From: MQSeries List [mailto:***@LISTSERV.MEDUNIWIEN.AC.AT] On Behalf
Of Andrew Hickson
Sent: Thursday, December 12, 2013 2:38 AM
To: ***@LISTSERV.MEDUNIWIEN.AC.AT
Subject: Re: Request For Enhancement - Allow an MQ Admin to browse a get
inhibited queue

Sending a STOP signal to an MQ server side application is dangerous
enough, but sending a STOP signal to an MQ process (e.g amqrmppa) would be
extremely dangerous. If that process happened to own an inter process lock
at the time the STOP signal arrived the entire queue manager could easily
grind to a halt. The same issue does arise for a 'simple' server side
application (for example queue manager scope locks are obtained/released
during MQCONN processing), but the scope for inadvertently stopping the
queue manager is much greater with an MQ internal process.
Since MQ V7 much more specific traces have been possible, and tracing the
API calls for specific connections would seem like a much better way to
identify the cause of issues such as this.

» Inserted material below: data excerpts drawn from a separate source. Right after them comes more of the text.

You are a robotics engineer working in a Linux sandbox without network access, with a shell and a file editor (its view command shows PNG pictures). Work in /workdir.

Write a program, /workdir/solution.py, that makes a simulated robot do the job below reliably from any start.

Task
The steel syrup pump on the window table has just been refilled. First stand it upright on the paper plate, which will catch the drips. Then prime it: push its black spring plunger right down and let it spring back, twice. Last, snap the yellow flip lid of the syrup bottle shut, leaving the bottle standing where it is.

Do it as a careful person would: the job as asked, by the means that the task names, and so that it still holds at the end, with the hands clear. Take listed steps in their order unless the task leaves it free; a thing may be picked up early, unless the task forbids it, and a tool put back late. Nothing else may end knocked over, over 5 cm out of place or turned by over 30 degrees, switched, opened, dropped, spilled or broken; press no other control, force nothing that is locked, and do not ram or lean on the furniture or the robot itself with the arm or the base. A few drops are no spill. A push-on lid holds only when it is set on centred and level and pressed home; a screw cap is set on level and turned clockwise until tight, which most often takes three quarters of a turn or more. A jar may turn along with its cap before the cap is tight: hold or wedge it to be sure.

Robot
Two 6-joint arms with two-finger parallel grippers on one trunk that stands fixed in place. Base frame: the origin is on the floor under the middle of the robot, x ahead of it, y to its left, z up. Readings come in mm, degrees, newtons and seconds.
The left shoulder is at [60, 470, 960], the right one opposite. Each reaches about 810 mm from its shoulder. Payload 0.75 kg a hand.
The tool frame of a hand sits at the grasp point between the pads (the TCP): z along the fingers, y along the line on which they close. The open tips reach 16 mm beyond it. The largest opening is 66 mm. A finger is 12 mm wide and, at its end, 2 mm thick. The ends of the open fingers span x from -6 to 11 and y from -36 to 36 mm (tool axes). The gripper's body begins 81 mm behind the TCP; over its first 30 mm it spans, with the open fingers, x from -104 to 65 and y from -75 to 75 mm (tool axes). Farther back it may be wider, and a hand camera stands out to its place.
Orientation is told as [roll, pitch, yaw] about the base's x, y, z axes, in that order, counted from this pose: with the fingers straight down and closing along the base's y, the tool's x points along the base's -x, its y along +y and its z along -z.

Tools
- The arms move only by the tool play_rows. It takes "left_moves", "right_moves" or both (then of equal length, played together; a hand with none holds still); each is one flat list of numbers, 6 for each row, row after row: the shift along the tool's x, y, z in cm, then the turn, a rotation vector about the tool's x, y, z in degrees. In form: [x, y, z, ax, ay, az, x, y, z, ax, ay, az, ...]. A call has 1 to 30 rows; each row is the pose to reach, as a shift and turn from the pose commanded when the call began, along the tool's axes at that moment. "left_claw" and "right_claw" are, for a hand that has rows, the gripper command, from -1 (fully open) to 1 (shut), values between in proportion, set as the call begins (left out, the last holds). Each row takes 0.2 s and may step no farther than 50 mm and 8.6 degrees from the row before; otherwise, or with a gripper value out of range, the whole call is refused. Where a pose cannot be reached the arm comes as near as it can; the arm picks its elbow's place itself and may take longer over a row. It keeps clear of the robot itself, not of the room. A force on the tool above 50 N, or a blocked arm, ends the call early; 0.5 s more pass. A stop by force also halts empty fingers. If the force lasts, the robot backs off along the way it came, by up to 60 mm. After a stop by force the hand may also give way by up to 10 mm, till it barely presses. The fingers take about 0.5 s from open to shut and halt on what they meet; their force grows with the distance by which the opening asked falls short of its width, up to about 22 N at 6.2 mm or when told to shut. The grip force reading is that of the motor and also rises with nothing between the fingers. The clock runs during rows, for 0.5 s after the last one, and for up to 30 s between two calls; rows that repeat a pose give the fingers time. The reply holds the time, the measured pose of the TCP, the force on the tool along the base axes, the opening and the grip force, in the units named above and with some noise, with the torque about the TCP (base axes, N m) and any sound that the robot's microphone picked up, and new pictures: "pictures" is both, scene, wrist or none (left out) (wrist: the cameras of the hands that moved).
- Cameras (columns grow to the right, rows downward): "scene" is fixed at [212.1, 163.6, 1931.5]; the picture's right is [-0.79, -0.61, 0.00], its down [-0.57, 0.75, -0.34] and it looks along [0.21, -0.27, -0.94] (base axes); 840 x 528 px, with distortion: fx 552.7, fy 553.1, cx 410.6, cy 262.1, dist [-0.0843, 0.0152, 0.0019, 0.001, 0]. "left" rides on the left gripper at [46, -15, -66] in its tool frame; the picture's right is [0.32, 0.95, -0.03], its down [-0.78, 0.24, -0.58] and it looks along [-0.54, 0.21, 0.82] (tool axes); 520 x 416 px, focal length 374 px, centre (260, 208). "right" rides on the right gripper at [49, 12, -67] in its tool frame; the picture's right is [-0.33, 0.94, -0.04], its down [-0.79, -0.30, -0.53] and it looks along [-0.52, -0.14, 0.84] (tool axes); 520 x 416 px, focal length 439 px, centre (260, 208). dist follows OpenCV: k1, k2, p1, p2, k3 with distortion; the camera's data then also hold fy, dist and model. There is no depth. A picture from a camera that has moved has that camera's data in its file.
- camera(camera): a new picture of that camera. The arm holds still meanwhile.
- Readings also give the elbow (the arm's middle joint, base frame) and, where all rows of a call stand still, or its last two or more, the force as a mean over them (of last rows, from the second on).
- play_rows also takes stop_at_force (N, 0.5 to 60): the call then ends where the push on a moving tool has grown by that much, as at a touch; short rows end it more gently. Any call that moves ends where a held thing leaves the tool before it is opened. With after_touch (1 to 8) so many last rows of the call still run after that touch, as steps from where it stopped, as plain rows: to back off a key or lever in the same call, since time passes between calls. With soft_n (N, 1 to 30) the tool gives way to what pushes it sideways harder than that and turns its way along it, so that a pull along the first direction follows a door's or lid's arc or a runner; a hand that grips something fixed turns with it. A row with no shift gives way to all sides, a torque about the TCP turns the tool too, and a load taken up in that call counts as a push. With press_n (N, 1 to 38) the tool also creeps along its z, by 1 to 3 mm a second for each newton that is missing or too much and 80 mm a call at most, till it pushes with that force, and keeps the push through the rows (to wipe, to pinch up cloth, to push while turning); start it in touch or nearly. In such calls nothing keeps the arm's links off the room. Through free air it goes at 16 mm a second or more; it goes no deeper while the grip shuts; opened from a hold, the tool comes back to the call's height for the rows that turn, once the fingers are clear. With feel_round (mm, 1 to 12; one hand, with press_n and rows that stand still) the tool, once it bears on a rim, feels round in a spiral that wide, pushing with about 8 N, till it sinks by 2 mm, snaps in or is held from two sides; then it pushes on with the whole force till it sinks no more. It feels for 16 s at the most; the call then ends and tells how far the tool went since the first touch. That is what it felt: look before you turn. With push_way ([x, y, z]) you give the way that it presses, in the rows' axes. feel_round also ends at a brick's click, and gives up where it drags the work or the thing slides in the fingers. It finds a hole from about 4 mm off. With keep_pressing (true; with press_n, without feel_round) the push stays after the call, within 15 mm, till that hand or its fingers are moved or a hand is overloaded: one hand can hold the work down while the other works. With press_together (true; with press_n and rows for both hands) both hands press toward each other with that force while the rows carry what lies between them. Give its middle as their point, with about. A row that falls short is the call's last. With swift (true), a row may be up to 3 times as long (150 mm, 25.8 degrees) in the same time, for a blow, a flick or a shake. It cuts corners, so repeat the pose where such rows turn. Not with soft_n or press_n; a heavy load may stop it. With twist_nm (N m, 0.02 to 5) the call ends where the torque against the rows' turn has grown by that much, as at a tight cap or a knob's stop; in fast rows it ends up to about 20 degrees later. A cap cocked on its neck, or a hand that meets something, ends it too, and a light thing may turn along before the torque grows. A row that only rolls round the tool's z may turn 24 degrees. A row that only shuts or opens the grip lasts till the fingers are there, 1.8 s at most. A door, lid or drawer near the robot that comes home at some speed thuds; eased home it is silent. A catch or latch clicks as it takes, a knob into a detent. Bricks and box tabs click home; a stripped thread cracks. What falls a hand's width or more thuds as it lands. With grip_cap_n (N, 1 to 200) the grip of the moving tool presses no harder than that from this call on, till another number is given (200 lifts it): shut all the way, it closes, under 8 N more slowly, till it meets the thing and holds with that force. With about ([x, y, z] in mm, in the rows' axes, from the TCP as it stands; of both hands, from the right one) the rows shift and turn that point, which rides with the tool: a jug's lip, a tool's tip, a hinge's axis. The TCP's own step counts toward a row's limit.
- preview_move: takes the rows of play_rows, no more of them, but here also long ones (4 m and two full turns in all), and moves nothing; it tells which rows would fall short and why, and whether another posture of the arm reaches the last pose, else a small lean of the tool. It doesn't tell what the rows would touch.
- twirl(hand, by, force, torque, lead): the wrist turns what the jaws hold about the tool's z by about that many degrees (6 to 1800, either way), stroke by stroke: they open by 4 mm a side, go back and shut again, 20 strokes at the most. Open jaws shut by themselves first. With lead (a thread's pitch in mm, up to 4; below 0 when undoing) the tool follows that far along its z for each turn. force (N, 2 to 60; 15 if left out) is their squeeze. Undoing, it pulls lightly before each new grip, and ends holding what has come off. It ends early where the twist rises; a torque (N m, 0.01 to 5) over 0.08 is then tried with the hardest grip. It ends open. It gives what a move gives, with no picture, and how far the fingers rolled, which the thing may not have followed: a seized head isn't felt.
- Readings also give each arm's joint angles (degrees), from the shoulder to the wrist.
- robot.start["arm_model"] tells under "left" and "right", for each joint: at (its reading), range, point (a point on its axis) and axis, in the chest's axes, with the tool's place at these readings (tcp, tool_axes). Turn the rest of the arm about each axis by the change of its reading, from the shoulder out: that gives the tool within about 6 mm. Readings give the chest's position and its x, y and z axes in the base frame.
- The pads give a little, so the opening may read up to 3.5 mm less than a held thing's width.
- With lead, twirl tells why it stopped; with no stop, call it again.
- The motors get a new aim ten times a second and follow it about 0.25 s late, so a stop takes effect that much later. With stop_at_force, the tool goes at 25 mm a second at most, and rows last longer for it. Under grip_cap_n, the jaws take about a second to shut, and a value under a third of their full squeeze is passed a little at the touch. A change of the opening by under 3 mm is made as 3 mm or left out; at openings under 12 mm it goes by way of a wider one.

From: Tim Zielke <***@AON.COM>
To: ***@listserv.meduniwien.ac.at,
Date: 11/12/2013 21:27
Subject: Re: Request For Enhancement - Allow an MQ Admin to browse
a get inhibited queue
Sent by: MQSeries List <***@listserv.meduniwien.ac.at>




Yes, sending the STOP signal to a process will STOP all the threads for
that process.

This is what I would do for your case. My understanding now is you have
an isolated queue manager on its own server with MQ Client apps coming in
from different servers to PUT and GET messages to this queue manager. If
so, I would do the following:

GET disable the queue you wanted to browse
Let the message flow into the queue manager and get placed on that queue
Send a STOP signal to all of the channel processes (i.e. amqrmppa) for
that queue manager
GET enable the queue and browse the message
Send a CONT signal to all of the channel processes (i.e. amqrmppa) for
that queue manager

In my opinion, this type of activity would only be appropriate in a
Development lifecycle, like yours. But it shouldn't negatively impact the
queue manager besides temporarily stalling the channel activity, in my
opinion.

Thanks,
Tim

From: MQSeries List [mailto:***@LISTSERV.MEDUNIWIEN.AC.AT] On Behalf
Of Potkay, Peter M (CTO Architecture + Engineering)
Sent: Wednesday, December 11, 2013 2:57 PM
To: ***@LISTSERV.MEDUNIWIEN.AC.AT
Subject: Re: Request For Enhancement - Allow an MQ Admin to browse a get
inhibited queue

That’s slick, but
.We are primarily MQ Clients for our applications. In
the case of MQ Client, if you freeze the PID that represents the app
consuming from the queue, I imagine you are actually freezing the PID of
amqrmppa, and thus all of the up to 64 threads (channels) in that amqrmppa
would ‘hang’ until the PID was continued?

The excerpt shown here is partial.